# Facilitating Completeness in Children's Maltreatment Disclosures

> **NIH NIH R01** · UNIVERSITY OF SOUTHERN CALIFORNIA · 2021 · $506,303

## Abstract

Project Summary/Abstract: Facilitating completeness in children’s maltreatment disclosures
 Child maltreatment is one of the most serious threats to children’s well-being. However, substantial
percentages of children either fail to disclose abuse or provide unconvincing disclosures. In order to justify
legal intervention, decision-makers expect children to disclose abuse without excessive prompting, but also to
provide sufficient details about time, number, and physical interactions to convince adults that abuse occurred.
Interviewers are unsure how to elicit such details; children appear unlikely to produce them spontaneously, but
extensive questioning risks error and miscommunication.
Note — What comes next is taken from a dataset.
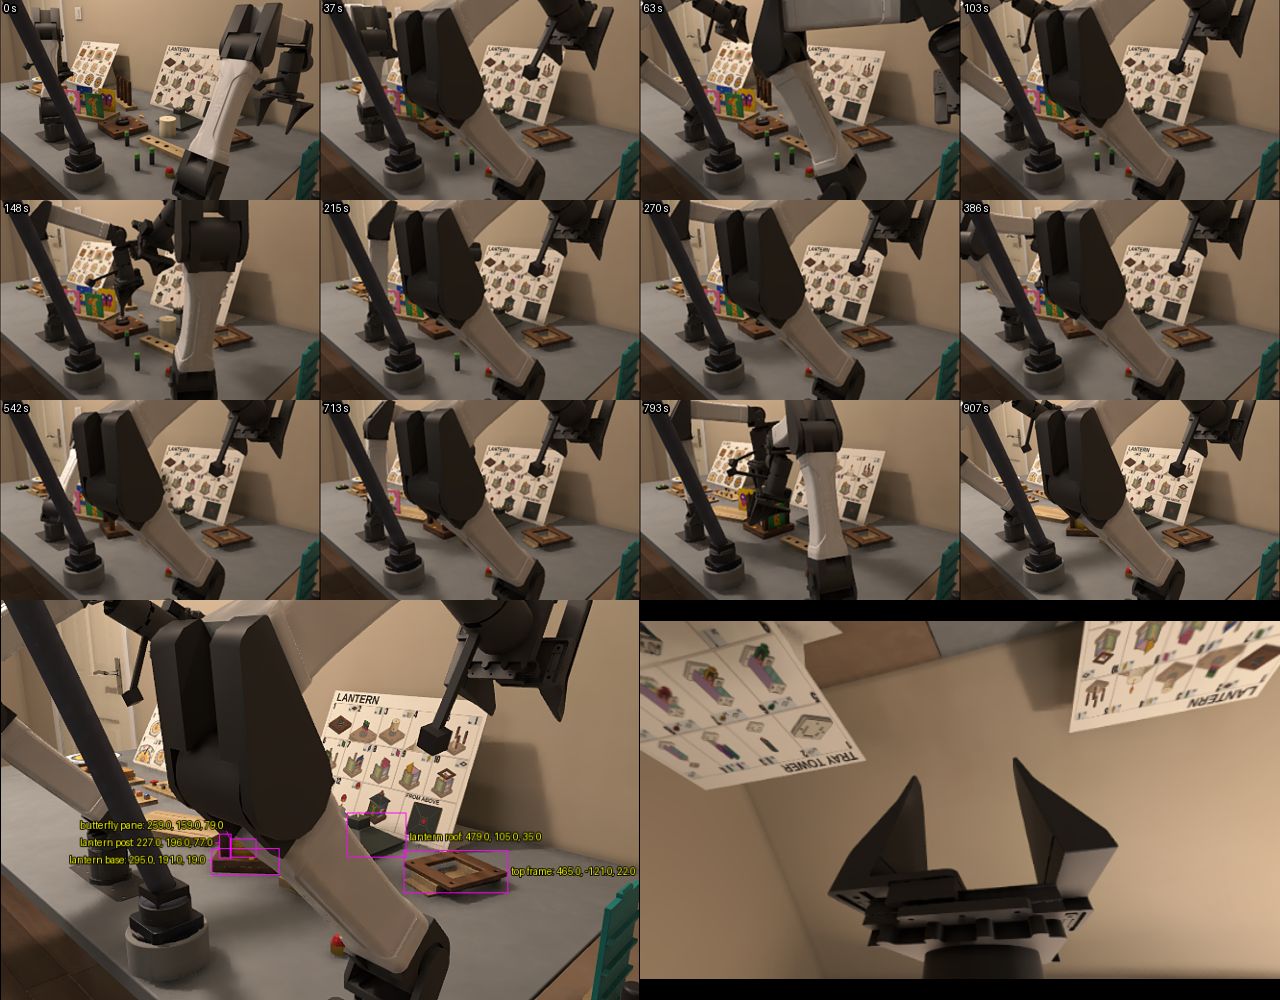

Given the critical importance of maltreated children’s
disclosure for the protection of children, it is imperative to identify the most sensitive interviewing approaches.
The proposed program of research will involve a series of novel laboratory and field studies designed to
identify interviewing methods that help maltreated children provide complete reports. The project has two aims:
1) To maximize children’s capacity and willingness to disclose adult transgressions; and 2) To identify optimal
question types for eliciting details about time, number, and physical interactions. The aims will be achieved
through five projects. Project 1 will identify and assess field methods for eliciting maltreatment disclosures and
details about time, number, and physical interactions. It will involve detailed analysis of trial testimonies and
forensic interviews with children. Project 2 will test the efficacy of novel interviewing methods in eliciting
transgression disclosures, and Project 3 will identify optimal question types for eliciting details about time,
number, and physical interactions. Projects 2 and 3 will involve laboratory experimental studies with children
who are questioned about suspected transgressions. Valenced questions (questions about “something bad” or
“the worst thing”), paired yes/no questions (yes/no questions followed by a requests for elaboration), and open-
ended questions about time, number, and physical interactions will be assessed for their effect on the
completeness of children’s disclosures. Project 4 will experimentally assess adults’ perceptions of children’s
disclosures and denials of transgressions. It will involve laboratory experimental studies with adults asked for
their evaluation of children questioned utilizing the techniques tested in Projects 2 and 3. Project 5 will test the
efficacy of novel interviewing methods in field experiments with children disclosing sexual and physical abuse.
In addition to the techniques described above, it will test the efficacy of conversation questions (questions
about the child’s conversations with the suspect), the subject of our currently funded research. Our research
program is unique: it combines field observational research, laboratory experimental research, and field
experimental research in an att...

## Key facts

- **NIH application ID:** 10136455
- **Project number:** 5R01HD087685-05
- **Recipient organization:** UNIVERSITY OF SOUTHERN CALIFORNIA
- **Principal Investigator:** THOMAS D LYON
- **Activity code:** R01 (R01, R21, SBIR, etc.)
- **Funding institute:** NIH
- **Fiscal year:** 2021
- **Award amount:** $506,303
- **Award type:** 5
- **Project period:** 2017-03-15 → 2023-02-28

## Primary source

NIH RePORTER: https://reporter.nih.gov/project-details/10136455

## Citation

> US National Institutes of Health, RePORTER application 10136455, Facilitating Completeness in Children's Maltreatment Disclosures (5R01HD087685-05). Retrieved via AI Analytics 2026-05-22 from https://api.ai-analytics.org/grant/nih/10136455. Licensed CC0.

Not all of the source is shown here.